话音落,一枚通体碧绿的羊脂玉佩,轻轻落在她面前的青砖上,玉佩上雕着古朴云纹,乃是帝王贴身之物,温润通透,一看便知价值连城。“赏你的,安神辟邪,往后在宫中,不必再惧旁人刁难。”
周遭瞬间安静下来,丽贵妃脸上的笑意一僵,眼底掠过一丝不易察觉的嫉妒与忌惮。赏赐宫人玉佩本是常事,可赐贴身玉佩,已是天大的恩宠,足以见得帝王对这宫女,格外不同。
苏凝华心头一沉,却不敢推辞,叩首谢恩:“奴婢谢皇上恩典。”她双手捧起玉佩,指尖触到上面残留的帝王余温,只觉得烫手至极。
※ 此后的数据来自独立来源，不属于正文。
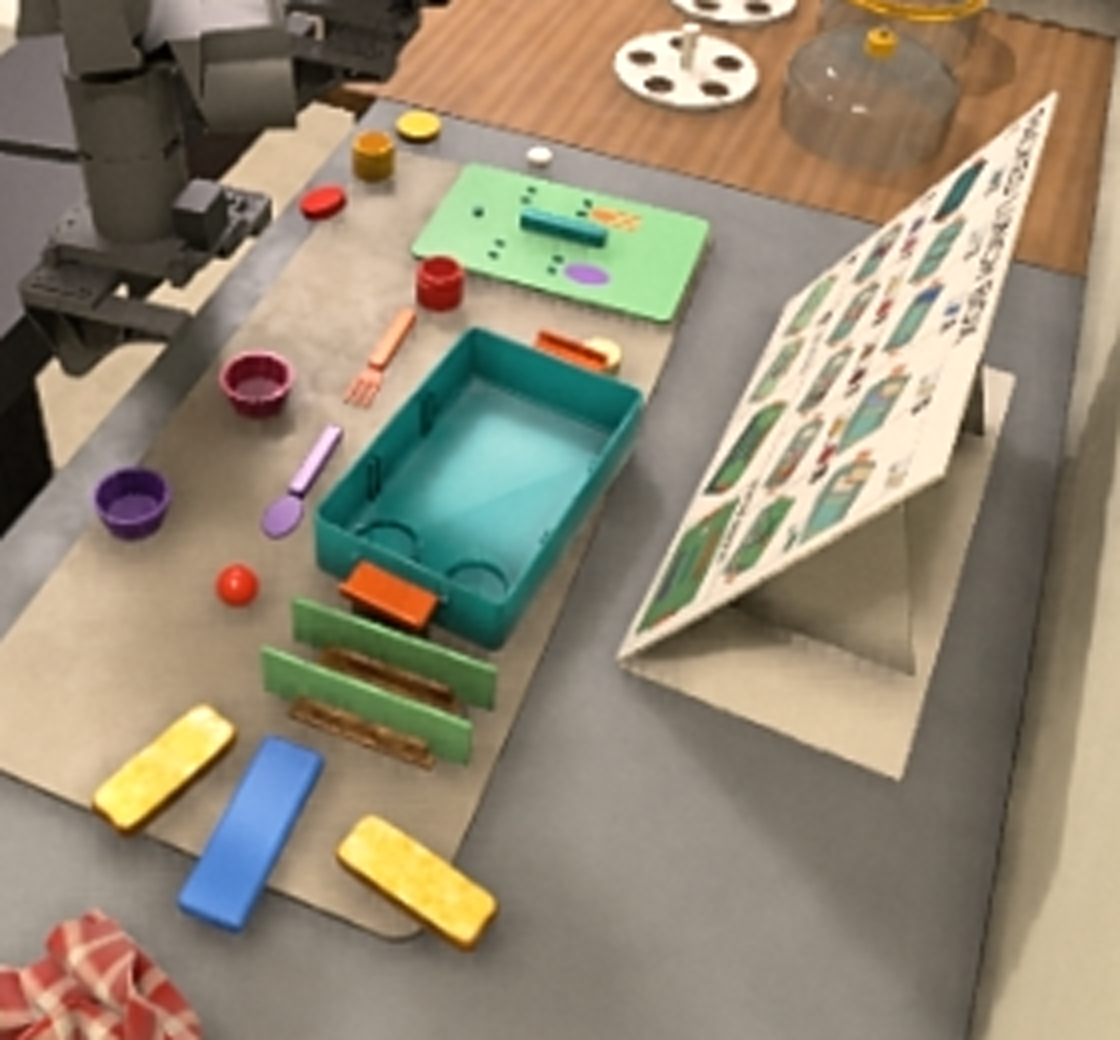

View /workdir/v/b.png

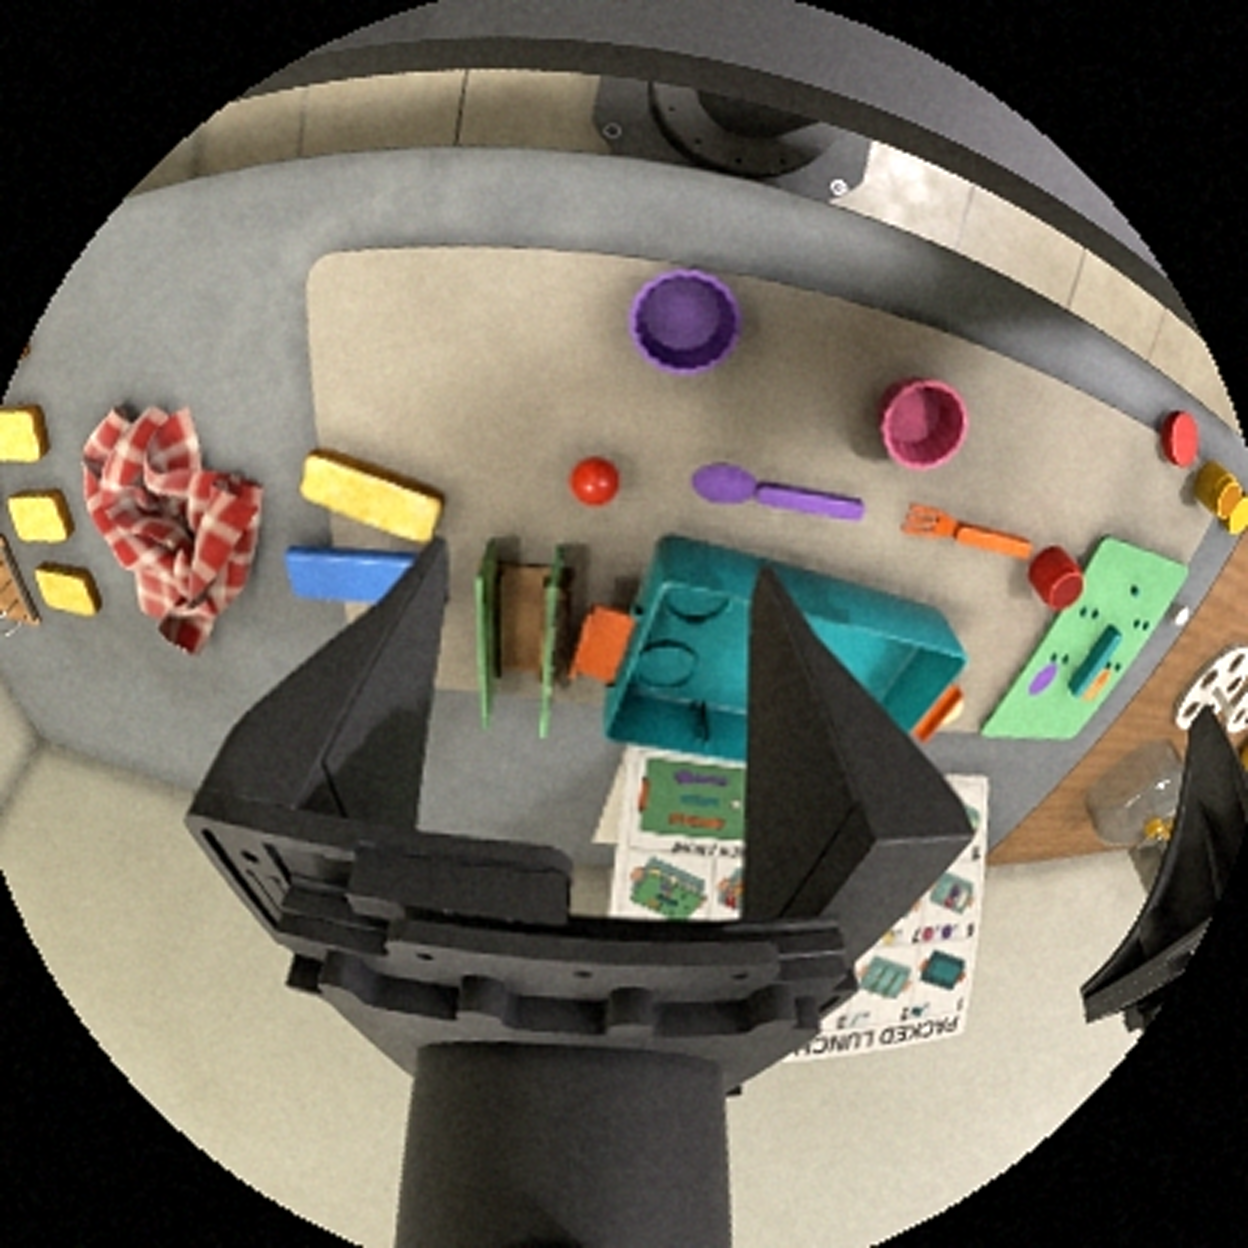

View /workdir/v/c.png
这哪里是赏赐,分明是帝王的枷锁,是告诉她,也告诉全宫之人,她苏凝华,是皇上看中的人,从此一举一动,皆在帝王眼底,再无半分退路。
萧珩看着她恭顺的模样,眸色深沉。他赏她,既是安抚,也是试探。这个女子,身处漩涡中心,屡遭险境,却始终沉稳从容,不骄不躁,身世清白却气质卓然,他越是留意,越是觉得她深不可测。他倒要看看,她究竟能忍到何时,究竟藏着怎样的秘密。
坐了不过半刻,萧珩便起身离去,自始至终,与丽贵妃不过寥寥数语,所有目光,都落在了苏凝华身上。
待帝王走后,丽贵妃看向苏凝华的眼神,少了几分全然的信任,多了几分疏离:“皇上对你青眼有加,是你的福气,只是切记,你是本宫宫里的人,莫要忘了本分。”
“奴婢不敢,奴婢此生,只忠心娘娘一人。”苏凝华连忙表态,将玉佩小心收好,神色愈发恭谨。
夜深人静,长春宫彻底安静下来。
苏凝华坐在灯下,将木槿玉簪与御赐玉佩并排放在桌上,一冷一温,一仇一恩,泾渭分明。
萧珩,你赐我恩宠,赏我玉佩,想将我困在这深宫棋局里,做你顺服的棋子,可你永远不会知道,我要的从不是恩宠荣华,而是将军府满门的清白,是你欠我的血债。
你给的恩宠,我尽数收下,便当作日后清算的本钱。你借我制衡后宫,我便借你的恩宠,借丽贵妃的权势,一步步靠近御书房,靠近那本藏着真相的密档。
凤阙深深,权谋如刀,你以恩宠为刃,我便以隐忍为甲。
这盘棋,我陪你下到底,只是最终的胜者,绝不会是你。
她将玉簪重新贴身藏好,玉佩锁进木盒,眼底最后一丝柔软褪去,只剩冷冽的坚定。窗外月色寒凉,照进深宫一隅,一场关乎爱恨、生死与复仇的较量,才刚刚进入白热化。